Além disso, a agressão é fundamental
para a sobrevivência das espécies sociais
porque, através dela, obtêm-se alimentos
e conseguem defender seus territórios, os filhotes
e a si próprios. Consideram as guerras um hábito
cultural que expressa uma técnica de agressão
que difere das manifestações individuais
e difusas apenas por serem mais organizadas.
Há
sete modalidades de agressão que podem ser estabelecidas:
1. defesa e conquista de território;
2. afirmação da dominância de grupos
hierarquizados;
3. agressão sexual;
4. atos de hostilidade, incluindo o desmame;
5. agressão contra presas;
6. contra-ataques;
7. pressão moralista e disciplinadora da sociedade.
Já
foi comentado que os sociobiologistas vêem o racismo
e o nacionalismo como hipertrofias da noção
de territorialidade, característica marcada pela
conduta agressiva. Admitem que o estudo do comportamento
territorial humano esteja muito incipiente e afirmam
ser bastante saber que os caçadores-coletores
são agressivos na defesa de seus territórios,
para se concluir que tal conduta não difere fundamentalmente
daquelas de outros animais, com claro valor adaptativo.
Advertem
que formas específicas de violência organizada,
como torturas, caça a cabeças entre sociedades
tribais, duelo entre heróis etc., não
são herdadas geneticamente. Mas admitem que a
predisposição genética para a aprendizagem
da agressão é uma das três peças
da engrenagem evolutiva da conduta agressiva. As outras
duas são: a necessidade imposta pelo meio ambiente
e a história anterior do grupo cultural. Com
relação às guerras, observam que
podem ser manifestações de um comportamento
natural e previsível, posto que decorrem muitas
vezes da agressão vinculada à territorialidade.
É
claro que essa idéia de naturalização
das guerras provocou uma enxurrada de críticas
ao trabalho dos sociobiólogos. Não podia
ser diferente. Mal se passaram duas décadas da
Segunda Grande Guerra e um grupo de pessoas, em nome
da ciência, vinha mostrar que aquilo tudo era
muito natural... A sociobiologia recuou dizendo que
suas teorias eram válidas só para as guerras
tribais e não para as das sociedades industrializadas.

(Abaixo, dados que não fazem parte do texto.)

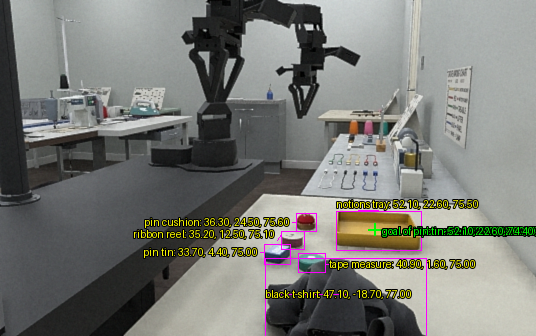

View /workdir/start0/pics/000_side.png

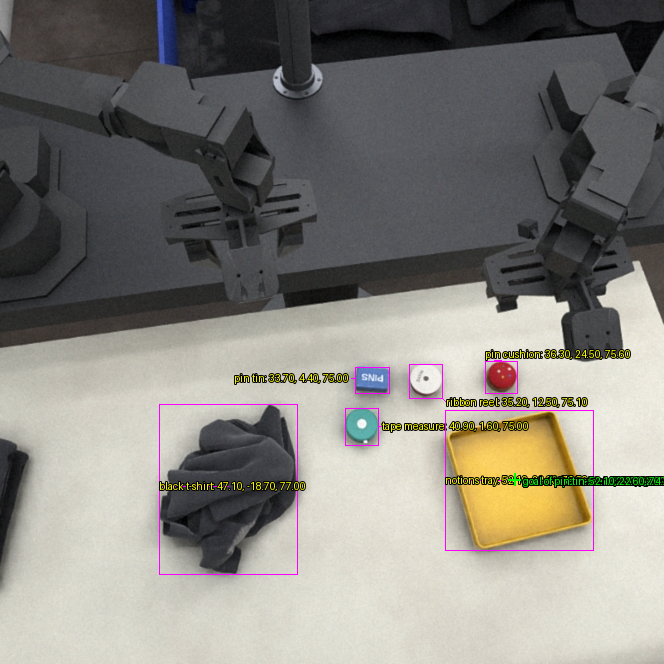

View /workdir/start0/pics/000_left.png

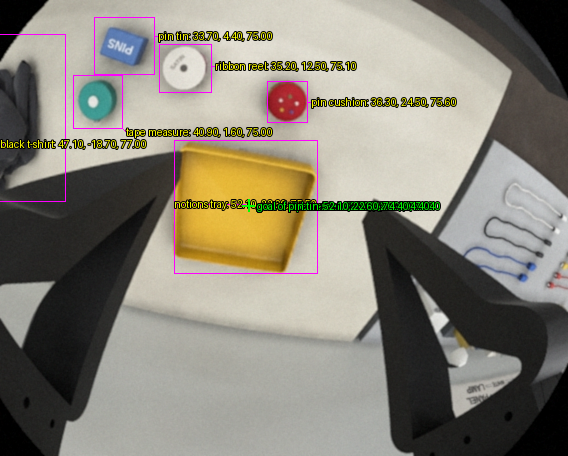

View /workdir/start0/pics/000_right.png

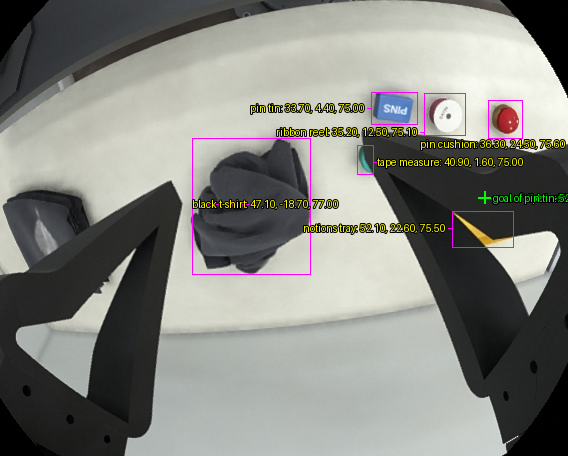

Argumento fraco porque, se os sociobiólogos acham
que existe um substrato genético ou, pelo menos,
uma natureza humana por trás de um acontecimento
da magnitude de uma guerra, qual o motivo de a biologia
humana variar tanto entre povos tribais e outras sociedades?
SOCIOBIOLOGIA
E MORAL
O
fundador da sociobiologia, Edward O. Wilson, nota uma
grande diferença entre os papéis existentes
nas sociedades de insetos, como operárias e rainhas,
e os papéis vividos pelos homens em sociedade;
enquanto os insetos apenas cooperam e desempenham uma
só função durante suas vidas, os
seres humanos tanto cooperam quanto competem e possuem
a possibilidade de alcançar níveis sociais
mais altos, mudando de papéis. Para Wilson, uma
das questões-chave da biologia humana é
verificar se há alguma predisposição
genética para conquistar certas posições
dentro da sociedade ou desempenhar determinados papéis;
ele pessoalmente crê que haja uma pequena evidência
de solidificação hereditária do
status, isto é, concentrações de
genes específicos em determinadas classes sociais.
Wilson
então acredita que a função social
de cada indivíduo, bem como suas aspirações
possam ser explicadas por sua bagagem genética.

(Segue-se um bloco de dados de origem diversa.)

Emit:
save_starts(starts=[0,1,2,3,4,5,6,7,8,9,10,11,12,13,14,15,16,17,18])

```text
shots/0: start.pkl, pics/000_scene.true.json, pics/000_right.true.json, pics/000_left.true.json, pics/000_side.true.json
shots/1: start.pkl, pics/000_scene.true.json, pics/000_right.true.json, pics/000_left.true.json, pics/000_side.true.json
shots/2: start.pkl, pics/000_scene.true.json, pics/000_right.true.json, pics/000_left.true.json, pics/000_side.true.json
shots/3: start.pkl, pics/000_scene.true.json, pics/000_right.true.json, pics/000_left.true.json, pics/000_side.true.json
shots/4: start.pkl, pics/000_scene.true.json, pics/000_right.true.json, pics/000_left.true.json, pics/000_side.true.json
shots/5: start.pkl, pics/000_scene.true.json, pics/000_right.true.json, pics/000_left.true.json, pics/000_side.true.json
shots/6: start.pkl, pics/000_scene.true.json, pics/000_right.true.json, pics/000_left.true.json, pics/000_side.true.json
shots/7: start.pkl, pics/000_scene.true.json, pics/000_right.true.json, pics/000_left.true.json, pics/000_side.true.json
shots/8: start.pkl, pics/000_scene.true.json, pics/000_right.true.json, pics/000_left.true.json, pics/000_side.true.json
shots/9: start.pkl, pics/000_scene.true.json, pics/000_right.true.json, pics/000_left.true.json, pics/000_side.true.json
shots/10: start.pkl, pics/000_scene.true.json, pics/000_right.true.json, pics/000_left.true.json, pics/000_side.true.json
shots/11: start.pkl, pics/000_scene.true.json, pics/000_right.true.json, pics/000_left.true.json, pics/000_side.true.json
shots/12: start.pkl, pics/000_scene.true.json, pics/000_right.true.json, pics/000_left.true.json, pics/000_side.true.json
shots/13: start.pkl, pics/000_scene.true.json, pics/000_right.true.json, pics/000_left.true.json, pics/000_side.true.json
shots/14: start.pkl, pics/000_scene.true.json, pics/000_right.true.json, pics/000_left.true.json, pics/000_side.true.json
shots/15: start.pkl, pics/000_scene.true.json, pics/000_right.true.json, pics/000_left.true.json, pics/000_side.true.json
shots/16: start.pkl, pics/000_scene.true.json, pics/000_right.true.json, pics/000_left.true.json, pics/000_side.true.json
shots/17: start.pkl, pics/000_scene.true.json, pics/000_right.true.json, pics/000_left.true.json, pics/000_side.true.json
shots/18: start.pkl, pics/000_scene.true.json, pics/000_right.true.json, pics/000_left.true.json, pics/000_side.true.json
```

Os casamentos no interior de uma determinada classe
social acabariam por consolidar um certo conjunto de
genes que seriam os responsáveis pelas especificidades
daquela classe, ou melhor, pelas condutas dos indivíduos
que a compõem. Entretanto, há realmente
evidências sobre a fixação do status
através da hereditariedade como ele afirma? Não,
pelo menos até agora não existe trabalho
de geneticistas neste caminho. O que Wilson chama de
evidência de solidificação hereditária
do status é a freqüência com que os
filhos continuam o que os pais iniciaram.
Utilizando
uma linguagem nada ortodoxa, podemos admitir que filhos
de pais ricos gostem de sua situação financeira
e se esforcem para mantê-la; filhos de pais pobres
ambiciosos podem vir a realizar o sonho de riqueza dos
pais; e filhos de pais pobres não-ambiciosos
podem conviver bem com sua condição social
sem maiores esforços para modificá-la.
Isso pode dar-se tão freqüentemente a ponto
de ser algo evidente, mas não é uma evidência
de que haja uma configuração genética
que levaria os filhos a terem certos comportamentos.

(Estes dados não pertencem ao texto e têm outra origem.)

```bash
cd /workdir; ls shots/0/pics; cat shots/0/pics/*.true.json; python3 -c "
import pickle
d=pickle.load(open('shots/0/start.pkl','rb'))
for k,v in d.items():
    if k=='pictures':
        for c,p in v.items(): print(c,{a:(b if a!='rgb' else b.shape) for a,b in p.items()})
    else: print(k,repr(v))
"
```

Outras explicações possíveis para
o mesmo fenômeno podem ser dadas pela psicologia,
sociologia e pela antropologia.
Wilson
acha pouco provável que exista um código
genético, moral e ético funcionando para
todos os grupos de sexo e de idade, sendo mais plausível
a existência de um conjunto de genes que assegurem
prescrições éticas e morais adequadas
aos papéis e estágios da vida dos indivíduos.
Considera que haja vantagem seletiva para uma criança
em ser egoísta e autocentrada porque, deste modo,
atrai maior atenção dos pais. É
igualmente vantajoso que adolescentes sejam carentes
de afeto e tenham um comportamento sexual moralmente
diferente dos adultos. A necessidade de aprovação,
que os torna preocupados em agradar o sexo oposto, e
a disposição sexual favorecem as alianças.
Wilson,
portanto, reconhecendo o simplismo de separar as condutas
em dois tipos - egoístas e altruístas
-, pensa na possibilidade de os seres humanos serem
mais ou menos egoístas conforme a época
de sua vida. Porém isto não resolve a
fragilidade de seu raciocínio. Ele trabalha com
noções tipicamente ocidentais e que não
são aplicáveis a toda a humanidade. Vamos
supor que, como quer Wilson, seja produtivo, para entender
o comportamento humano, ressaltar o egoísmo e
o altruísmo dentro de todo um conjunto de valores
que usualmente é denominado ética ou moral.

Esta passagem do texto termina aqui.